Vereadores de Maringá aumentam salários de prefeito e secretários
PUBLICAÇÃO
terça-feira, 10 de junho de 2008
Fábio Cavazotti<BR>Reportagem Local 
A Câmara Municipal de Maringá aprovou ontem, em primeiro turno, por 13 votos a dois, reajuste de salário do prefeito, vice-prefeito e secretários municipais. O aumento deverá custar aproximadamente R$ 730 mil por ano entre 2009 e 2012. A medida passa por segunda votação na sessão de amanhã. Se aprovada, começa a vigorar na próxima legislatura, em janeiro do ano que vem.
Os maiores beneficiados foram os secretários e o vice-prefeito, que tiveram reajuste de 56% - de R$ 4.700 para R$ 7.430. Os vencimentos do prefeito passaram de R$ 11.500 para R$ 15 mil. O impacto financeiro do reajuste dos 20 secretários municipais será de aproximadamente R$ 655 mil anuais.
Na mesma sessão, os vereadores rejeitaram o aumento previsto para seus próprios salários, por 11 votos a quatro. O resultado surpreendeu o próprio presidente da Câmara, John Alves Correa (PMDB), que faz parte do grupo majoritário no Legislativo. Ele disse que chegou à sessão disposto a também aprovar o reajuste para os parlamentares, mas acabou mudando o voto em cima da hora. Os únicos vereadores que votaram contra os dois aumentos foram Mário Verri (PT) e Humberto Henrique (PT).
''Achei uma sacanagem. Nós imaginamos que haveria apenas dois votos contrários porque combinamos antes para votar favorável. Acontece que o projeto é polêmico e no decorrer da sessão alguns quiseram se aproveitar da pressão e posar de santinhos com a comunidade'', disparou o presidente. ''Para não deixar eles fazerem gentileza com nosso chapéu, também votamos contrariamente e derrubamos nosso aumento para o próximo mandato.''
Já o vereador Mário Verri (PT) afirmou que ''Maringá fez uma votação madura''.''Tivemos condição de debater e liberdade para votar. Depois de muito tempo, o resultado não foi aquele determinado pelo prefeito ou pelo presidente da Câmara'', disse.

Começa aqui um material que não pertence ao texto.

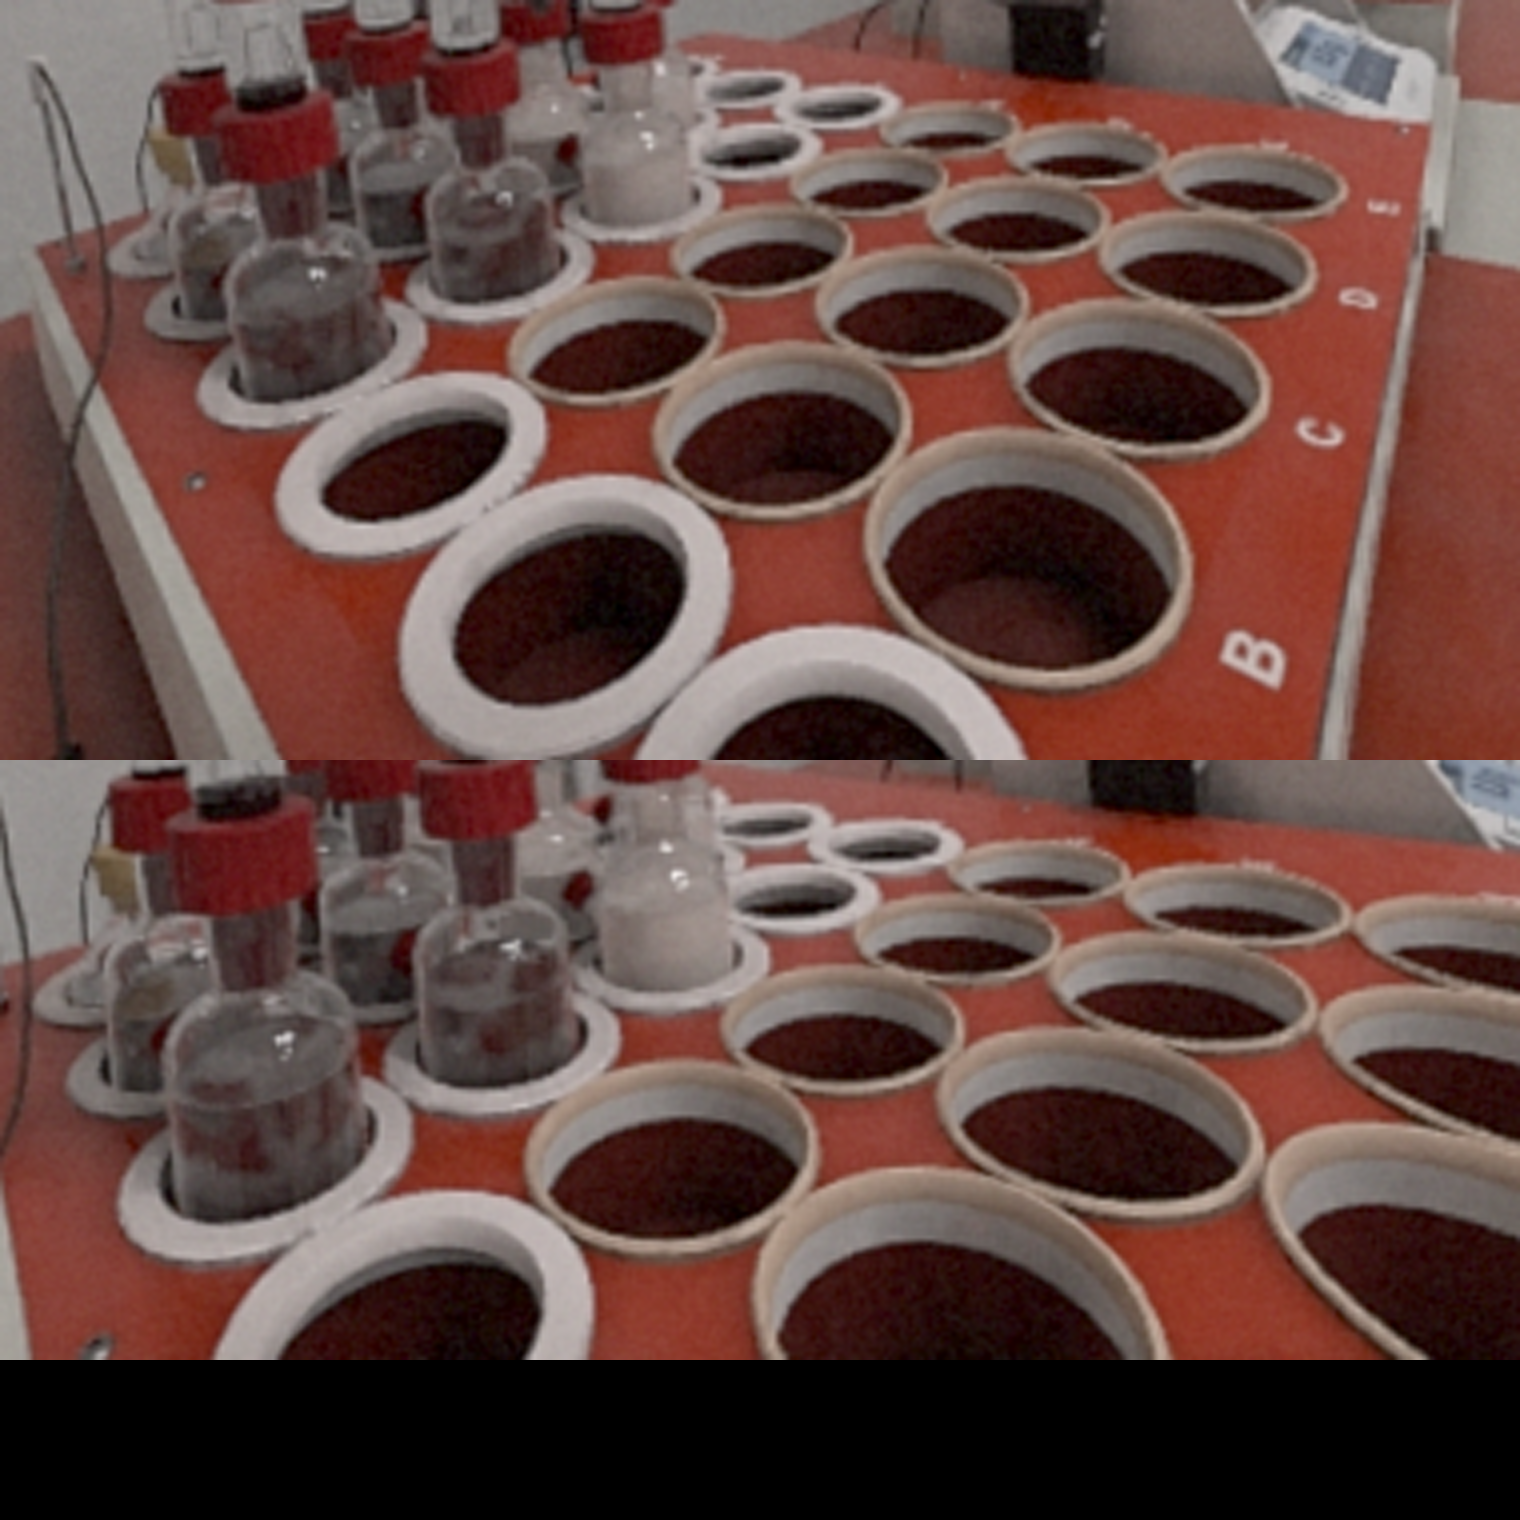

Verri atribuiu parte da responsabilidade pelo resultado à pressão popular. As galerias da Câmara Municipal ficaram parcialmente ocupadas ontem por estudantes, funcionários públicos, representantes religiosos e população em geral. Na votação em segundo turno do reajuste para o prefeito, vice-prefeito e secretários, Verri pretende apresentar uma emenda visando reduzir o índice à inflação dos últimos quatro anos - de 14%. O vereador petista acredita que a possibilidade de aumento para os vereadores foi ''enterrada'' com o resultado de ontem. A proposta previa reajuste de R$ 5.700 para R$ 7.430 - o equivalente a 60% do vencimento de um deputado estadual.
O chefe de Gabinete da prefeitura, Ulisses Maia, disse que o aumento dos salários do primeiro escalão do Executivo terá impacto reduzido nas contas municipais. ''Apesar do percentual ser alto, o montante não é significativo'', alegou. De acordo com ele, o reajuste é justo porque o prefeito e os secretários ficaram sem recomposição salarial nas duas últimas gestões. ''Os valores estavam bem defasados e há dificuldade em manter os secretários municipais'', afirmou.